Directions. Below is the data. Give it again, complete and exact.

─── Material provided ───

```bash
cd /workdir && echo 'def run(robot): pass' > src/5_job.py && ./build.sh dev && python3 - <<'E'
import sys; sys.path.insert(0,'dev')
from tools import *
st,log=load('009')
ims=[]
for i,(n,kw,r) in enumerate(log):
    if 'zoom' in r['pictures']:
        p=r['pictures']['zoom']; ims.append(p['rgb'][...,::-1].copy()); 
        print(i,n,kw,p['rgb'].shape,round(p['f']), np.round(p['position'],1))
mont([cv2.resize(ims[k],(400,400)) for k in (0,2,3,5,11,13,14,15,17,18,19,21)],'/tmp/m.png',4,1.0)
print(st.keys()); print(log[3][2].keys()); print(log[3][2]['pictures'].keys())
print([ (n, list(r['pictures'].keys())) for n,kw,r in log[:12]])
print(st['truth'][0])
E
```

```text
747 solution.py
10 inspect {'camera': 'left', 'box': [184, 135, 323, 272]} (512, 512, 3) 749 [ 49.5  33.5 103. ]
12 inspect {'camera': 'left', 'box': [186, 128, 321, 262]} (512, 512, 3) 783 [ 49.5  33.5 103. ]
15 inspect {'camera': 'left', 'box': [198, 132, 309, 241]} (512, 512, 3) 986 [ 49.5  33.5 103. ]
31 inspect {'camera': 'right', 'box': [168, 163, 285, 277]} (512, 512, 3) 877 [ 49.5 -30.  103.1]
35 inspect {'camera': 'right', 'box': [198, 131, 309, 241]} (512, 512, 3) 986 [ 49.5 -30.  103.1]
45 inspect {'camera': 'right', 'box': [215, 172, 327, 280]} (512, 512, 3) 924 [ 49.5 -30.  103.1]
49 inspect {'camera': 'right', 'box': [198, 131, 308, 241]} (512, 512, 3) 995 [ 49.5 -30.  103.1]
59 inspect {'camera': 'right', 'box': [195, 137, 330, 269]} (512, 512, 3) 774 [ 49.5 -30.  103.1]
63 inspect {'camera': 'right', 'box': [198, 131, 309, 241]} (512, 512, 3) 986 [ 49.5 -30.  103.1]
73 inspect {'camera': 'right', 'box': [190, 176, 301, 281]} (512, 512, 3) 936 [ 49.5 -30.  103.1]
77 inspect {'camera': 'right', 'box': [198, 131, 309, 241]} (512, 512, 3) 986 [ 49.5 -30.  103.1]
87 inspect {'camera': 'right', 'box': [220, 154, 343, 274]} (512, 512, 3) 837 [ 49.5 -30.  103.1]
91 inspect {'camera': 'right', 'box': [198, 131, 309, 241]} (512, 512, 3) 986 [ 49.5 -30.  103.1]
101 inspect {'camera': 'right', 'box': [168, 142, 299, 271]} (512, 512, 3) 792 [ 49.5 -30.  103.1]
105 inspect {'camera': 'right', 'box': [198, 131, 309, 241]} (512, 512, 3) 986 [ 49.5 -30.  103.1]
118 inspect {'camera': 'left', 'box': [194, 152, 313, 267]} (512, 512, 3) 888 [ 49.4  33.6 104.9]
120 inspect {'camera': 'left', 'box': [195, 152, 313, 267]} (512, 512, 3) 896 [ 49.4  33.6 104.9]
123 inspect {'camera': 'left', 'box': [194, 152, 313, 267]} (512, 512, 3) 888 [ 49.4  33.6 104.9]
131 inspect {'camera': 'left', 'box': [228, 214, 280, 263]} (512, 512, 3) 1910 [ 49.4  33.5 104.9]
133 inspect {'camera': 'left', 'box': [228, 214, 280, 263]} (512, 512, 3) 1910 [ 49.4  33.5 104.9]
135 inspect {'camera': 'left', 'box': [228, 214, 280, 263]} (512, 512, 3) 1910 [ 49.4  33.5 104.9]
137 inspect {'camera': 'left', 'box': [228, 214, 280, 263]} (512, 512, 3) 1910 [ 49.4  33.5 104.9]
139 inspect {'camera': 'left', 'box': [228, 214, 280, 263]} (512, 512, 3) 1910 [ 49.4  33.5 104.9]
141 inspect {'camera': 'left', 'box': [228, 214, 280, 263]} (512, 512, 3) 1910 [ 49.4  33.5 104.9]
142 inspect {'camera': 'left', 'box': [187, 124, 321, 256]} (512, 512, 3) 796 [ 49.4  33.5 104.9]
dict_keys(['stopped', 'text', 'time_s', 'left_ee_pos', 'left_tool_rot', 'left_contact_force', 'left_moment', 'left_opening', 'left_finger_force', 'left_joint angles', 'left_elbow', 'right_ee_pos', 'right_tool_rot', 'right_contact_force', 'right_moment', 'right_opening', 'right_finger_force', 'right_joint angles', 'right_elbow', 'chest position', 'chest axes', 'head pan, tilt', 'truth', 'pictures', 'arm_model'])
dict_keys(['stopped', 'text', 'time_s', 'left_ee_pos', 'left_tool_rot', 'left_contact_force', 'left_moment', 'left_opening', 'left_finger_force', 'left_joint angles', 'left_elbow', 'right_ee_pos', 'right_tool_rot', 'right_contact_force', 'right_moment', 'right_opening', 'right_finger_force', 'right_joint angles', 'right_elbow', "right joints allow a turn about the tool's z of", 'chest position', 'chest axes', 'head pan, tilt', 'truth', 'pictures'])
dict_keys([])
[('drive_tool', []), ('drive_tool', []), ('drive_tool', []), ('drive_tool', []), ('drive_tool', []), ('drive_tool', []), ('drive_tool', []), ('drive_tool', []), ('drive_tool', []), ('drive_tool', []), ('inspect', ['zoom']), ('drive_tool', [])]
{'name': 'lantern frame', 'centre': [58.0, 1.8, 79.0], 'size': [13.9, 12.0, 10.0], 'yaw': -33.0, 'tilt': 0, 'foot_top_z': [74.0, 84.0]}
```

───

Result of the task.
```bash
cd /workdir && echo 'def run(robot): pass' > src/5_job.py && ./build.sh dev && python3 - <<'E'
import sys; sys.path.insert(0,'dev')
from tools import *
st,log=load('009')
ims=[]
for i,(n,kw,r) in enumerate(log):
    if 'zoom' in r['pictures']:
        p=r['pictures']['zoom']; ims.append(p['rgb'][...,::-1].copy()); 
        print(i,n,kw,p['rgb'].shape,round(p['f']), np.round(p['position'],1))
mont([cv2.resize(ims[k],(400,400)) for k in (0,2,3,5,11,13,14,15,17,18,19,21)],'/tmp/m.png',4,1.0)
print(st.keys()); print(log[3][2].keys()); print(log[3][2]['pictures'].keys())
print([ (n, list(r['pictures'].keys())) for n,kw,r in log[:12]])
print(st['truth'][0])
E
```

```text
747 solution.py
10 inspect {'camera': 'left', 'box': [184, 135, 323, 272]} (512, 512, 3) 749 [ 49.5  33.5 103. ]
12 inspect {'camera': 'left', 'box': [186, 128, 321, 262]} (512, 512, 3) 783 [ 49.5  33.5 103. ]
15 inspect {'camera': 'left', 'box': [198, 132, 309, 241]} (512, 512, 3) 986 [ 49.5  33.5 103. ]
31 inspect {'camera': 'right', 'box': [168, 163, 285, 277]} (512, 512, 3) 877 [ 49.5 -30.  103.1]
35 inspect {'camera': 'right', 'box': [198, 131, 309, 241]} (512, 512, 3) 986 [ 49.5 -30.  103.1]
45 inspect {'camera': 'right', 'box': [215, 172, 327, 280]} (512, 512, 3) 924 [ 49.5 -30.  103.1]
49 inspect {'camera': 'right', 'box': [198, 131, 308, 241]} (512, 512, 3) 995 [ 49.5 -30.  103.1]
59 inspect {'camera': 'right', 'box': [195, 137, 330, 269]} (512, 512, 3) 774 [ 49.5 -30.  103.1]
63 inspect {'camera': 'right', 'box': [198, 131, 309, 241]} (512, 512, 3) 986 [ 49.5 -30.  103.1]
73 inspect {'camera': 'right', 'box': [190, 176, 301, 281]} (512, 512, 3) 936 [ 49.5 -30.  103.1]
77 inspect {'camera': 'right', 'box': [198, 131, 309, 241]} (512, 512, 3) 986 [ 49.5 -30.  103.1]
87 inspect {'camera': 'right', 'box': [220, 154, 343, 274]} (512, 512, 3) 837 [ 49.5 -30.  103.1]
91 inspect {'camera': 'right', 'box': [198, 131, 309, 241]} (512, 512, 3) 986 [ 49.5 -30.  103.1]
101 inspect {'camera': 'right', 'box': [168, 142, 299, 271]} (512, 512, 3) 792 [ 49.5 -30.  103.1]
105 inspect {'camera': 'right', 'box': [198, 131, 309, 241]} (512, 512, 3) 986 [ 49.5 -30.  103.1]
118 inspect {'camera': 'left', 'box': [194, 152, 313, 267]} (512, 512, 3) 888 [ 49.4  33.6 104.9]
120 inspect {'camera': 'left', 'box': [195, 152, 313, 267]} (512, 512, 3) 896 [ 49.4  33.6 104.9]
123 inspect {'camera': 'left', 'box': [194, 152, 313, 267]} (512, 512, 3) 888 [ 49.4  33.6 104.9]
131 inspect {'camera': 'left', 'box': [228, 214, 280, 263]} (512, 512, 3) 1910 [ 49.4  33.5 104.9]
133 inspect {'camera': 'left', 'box': [228, 214, 280, 263]} (512, 512, 3) 1910 [ 49.4  33.5 104.9]
135 inspect {'camera': 'left', 'box': [228, 214, 280, 263]} (512, 512, 3) 1910 [ 49.4  33.5 104.9]
137 inspect {'camera': 'left', 'box': [228, 214, 280, 263]} (512, 512, 3) 1910 [ 49.4  33.5 104.9]
139 inspect {'camera': 'left', 'box': [228, 214, 280, 263]} (512, 512, 3) 1910 [ 49.4  33.5 104.9]
141 inspect {'camera': 'left', 'box': [228, 214, 280, 263]} (512, 512, 3) 1910 [ 49.4  33.5 104.9]
142 inspect {'camera': 'left', 'box': [187, 124, 321, 256]} (512, 512, 3) 796 [ 49.4  33.5 104.9]
dict_keys(['stopped', 'text', 'time_s', 'left_ee_pos', 'left_tool_rot', 'left_contact_force', 'left_moment', 'left_opening', 'left_finger_force', 'left_joint angles', 'left_elbow', 'right_ee_pos', 'right_tool_rot', 'right_contact_force', 'right_moment', 'right_opening', 'right_finger_force', 'right_joint angles', 'right_elbow', 'chest position', 'chest axes', 'head pan, tilt', 'truth', 'pictures', 'arm_model'])
dict_keys(['stopped', 'text', 'time_s', 'left_ee_pos', 'left_tool_rot', 'left_contact_force', 'left_moment', 'left_opening', 'left_finger_force', 'left_joint angles', 'left_elbow', 'right_ee_pos', 'right_tool_rot', 'right_contact_force', 'right_moment', 'right_opening', 'right_finger_force', 'right_joint angles', 'right_elbow', "right joints allow a turn about the tool's z of", 'chest position', 'chest axes', 'head pan, tilt', 'truth', 'pictures'])
dict_keys([])
[('drive_tool', []), ('drive_tool', []), ('drive_tool', []), ('drive_tool', []), ('drive_tool', []), ('drive_tool', []), ('drive_tool', []), ('drive_tool', []), ('drive_tool', []), ('drive_tool', []), ('inspect', ['zoom']), ('drive_tool', [])]
{'name': 'lantern frame', 'centre': [58.0, 1.8, 79.0], 'size': [13.9, 12.0, 10.0], 'yaw': -33.0, 'tilt': 0, 'foot_top_z': [74.0, 84.0]}
```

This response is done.